At a gas station in Mariposa, I asked directions to Bass Lake. The attendant, a boy of about fifteen, advised me solemnly to go elsewhere. The Hell’s Angels are gonna tear the place up, he said. There’s a story about them in Life magazine. Jesus, why would anybody want to go to Bass Lake? Those guys are terrible. They’ll burn the place down.

I told him I was a karate master and wanted to be in on the action. As I left he warned me to watch myself and not take chances. The Hell’s Angels are worse than you think, he said. They’ll run right down a shotgun barrel.

The next stretch of road was like something from a Lewis and Clark diary. The car suffered so badly that I figured I would have to abandon it before the weekend was out and catch a ride back to San Francisco in one of the swastika trucks. I amused myself between creek crossings by telling the tape recorder how weird it was to be seeking out a gang of big-city psychopaths in this kind of country. The road was not even numbered on the map. Now and then I would pass an abandoned log house or the remains of a gold-panning rig. Except for the radio I felt as remote from civi­lization as any lone poacher in the jagged Mission Range peaks of northern Montana.*

* Home turf of the largest grizzly-bear gang in the United States — about four hundred in all.
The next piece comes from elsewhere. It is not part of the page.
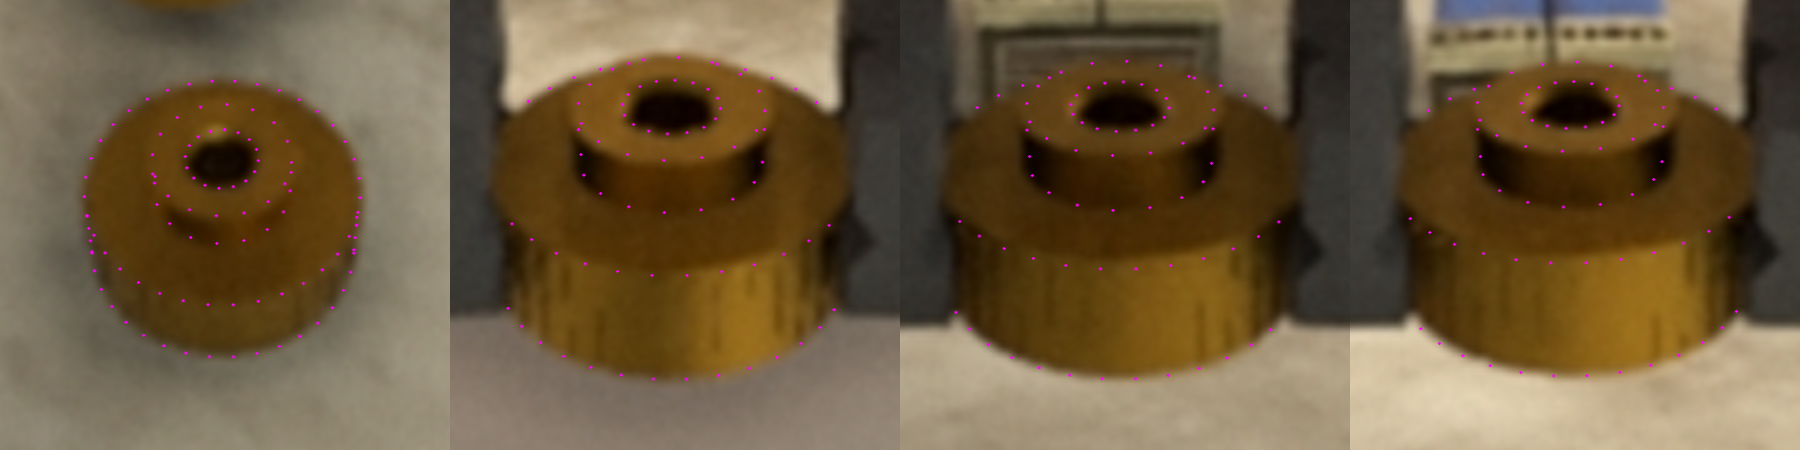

Somewhere around two in the afternoon I reached the smooth pavement of Highway 41, just south of Bass Lake. I was flipping the radio dial for bulletins when I passed a hot dog stand and saw two outlaw bikes parked conspicuously beside the road. I made a U-turn, parked beside the bikes and found Gut and Buzzard brooding over the restraining order. Buzzard, formerly of Berdoo, is a Hell’s Angel straight out of Central Casting. He is a weird combination of menace, obscenity, elegance and genuine distrust of everything that moves. He turns his back on photographers and thinks all journalists are agents of the Main Cop, who lives in a penthouse on the other side of some bottomless moat that no Hell’s Angel will ever cross except as a prisoner — and then only to have his hands chopped off as a lesson to the others. There is a beautiful consistency about Buzzard; he is a porcupine among men, with his quills always flared. If he won a new car with a raffle ticket bought in his name by some momentary girl friend, he would recognize it at once as a trick to con him out of a license fee. He would denounce the girl as a hired slut, beat up the raffle sponsor, and trade off the car for five hundred Seconals and a gold-handled cattle prod.